2019년중에는 가격부담 완화, 고용의 증가, 10여년전에 비해 40%정도 낮은 금리수준으로 인해 부동산 시장이 좋아 질 것으로 보고 있음. 다만, 신규 건축이 부진하여 재고가 부족한 점이 장기적으로 부동산시장을 불안정하게 하는 요인이 될 수 있음.
Canada’s home prices recovering from "significant correction"
Canada’s home prices increased 4% year-over-year in the fourth quarter of 2018, a sign of the market recovering from “the most significant housing correction” since the financial crisis. That’s the conclusion of a report from Royal LePage which shows that the median price of a home in Canada rose to $631,223. For a two-story home, the median rose 3.9% to $745,007, while the median price of a bungalow climbed 1.5% to $516,950. Condos remained the property type with the sharpest rise in prices nationwide rising 7.2% year-over-year to $447,915.
"The invisible hand that guides our complex economy hit the real estate reset button in 2018 and that is a good thing," said Phil Soper, president & CEO, Royal LePage. "Major market home price inflation through much of the decade had led to dangerous overheating in our most populous regions. Government regulatory intervention and rising interest rates, when combined with property price overshooting, triggered the correctional cycle we find ourselves working through today."
The report shows that secondary markets gained in Q4 2018 as buyers looked to more affordable options. Of the regions studied in the Royal LePage National House Price Composite, Windsor and Kingston saw the highest appreciation rates in Ontario, rising 14.7% and 13.8% year-over-year, respectively. Meanwhile, regions including Ottawa, Kitchener/Waterloo/Cambridge, and London saw strong aggregate price gains of 9.3%, 9.0%, and 8.9% respectively.
How is 2019 looking?
Last week’s decision by the BoC to hold interest rates steady at 1.75% and its reduced economic growth forecast (1.7% in 2019 rather than 2.1%) has prompted some economists to reset their forecasts. But Soper says that the underlying economics should support growth for Canada’s housing market in the year ahead. “House prices and home sales volumes were soft and slow last year; expect modestly better results in 2019,” he said.
One bright spot, he added, is a better condition for first-time buyers. This is due to easing prices, growing employment, and mortgage rates that are 40% lower for a 5-year FRM than they were a decade ago (3.5% now vs. 5.9% according to the Canadian Association of Accredited Mortgage Professionals). "Employment is high, rates are low, and home prices are essentially flat. 2019 is shaping up to be a year of rare opportunities," Soper said.
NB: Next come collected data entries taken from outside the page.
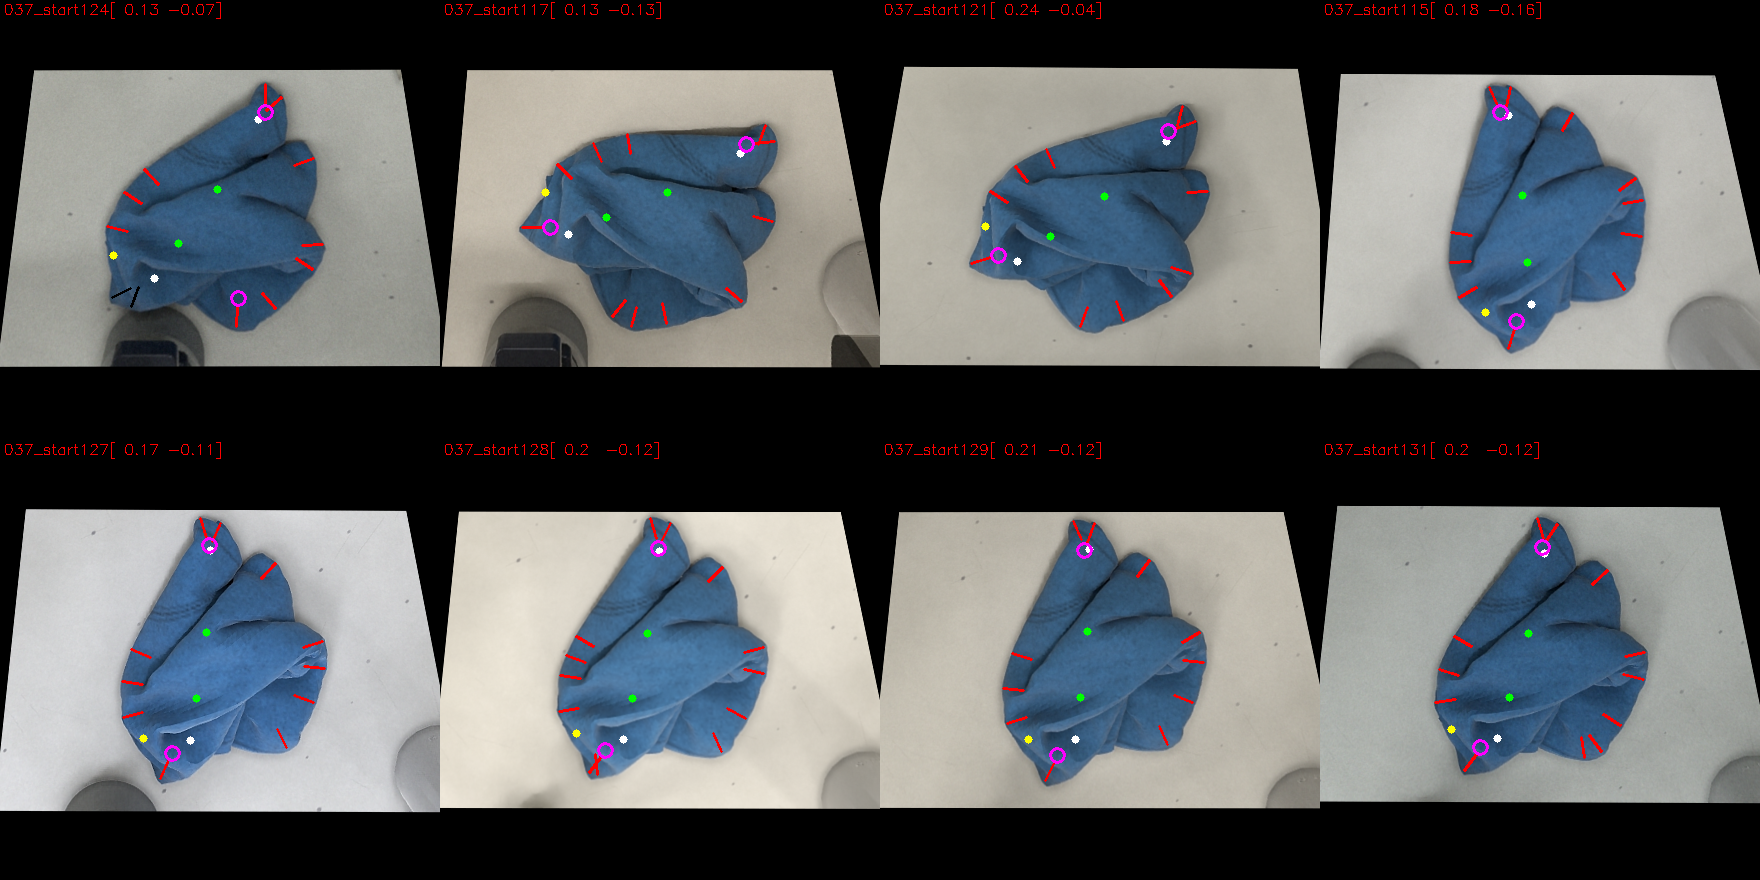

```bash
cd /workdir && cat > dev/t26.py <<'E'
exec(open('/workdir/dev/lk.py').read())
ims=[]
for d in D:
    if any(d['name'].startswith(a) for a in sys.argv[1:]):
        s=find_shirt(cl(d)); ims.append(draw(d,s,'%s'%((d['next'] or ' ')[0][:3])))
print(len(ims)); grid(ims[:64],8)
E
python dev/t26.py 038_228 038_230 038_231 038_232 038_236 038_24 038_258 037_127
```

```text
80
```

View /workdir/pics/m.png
However, tight inventory remains a challenge for many Canadian housing markets and Soper says policymakers must not take their eyes off the ball on this. "In down markets, construction tends to slow, exasperating our housing shortage problems. From there it is simple supply and demand; if we don't build more homes, we risk another housing crisis and a return to runaway prices in our major markets," he warned.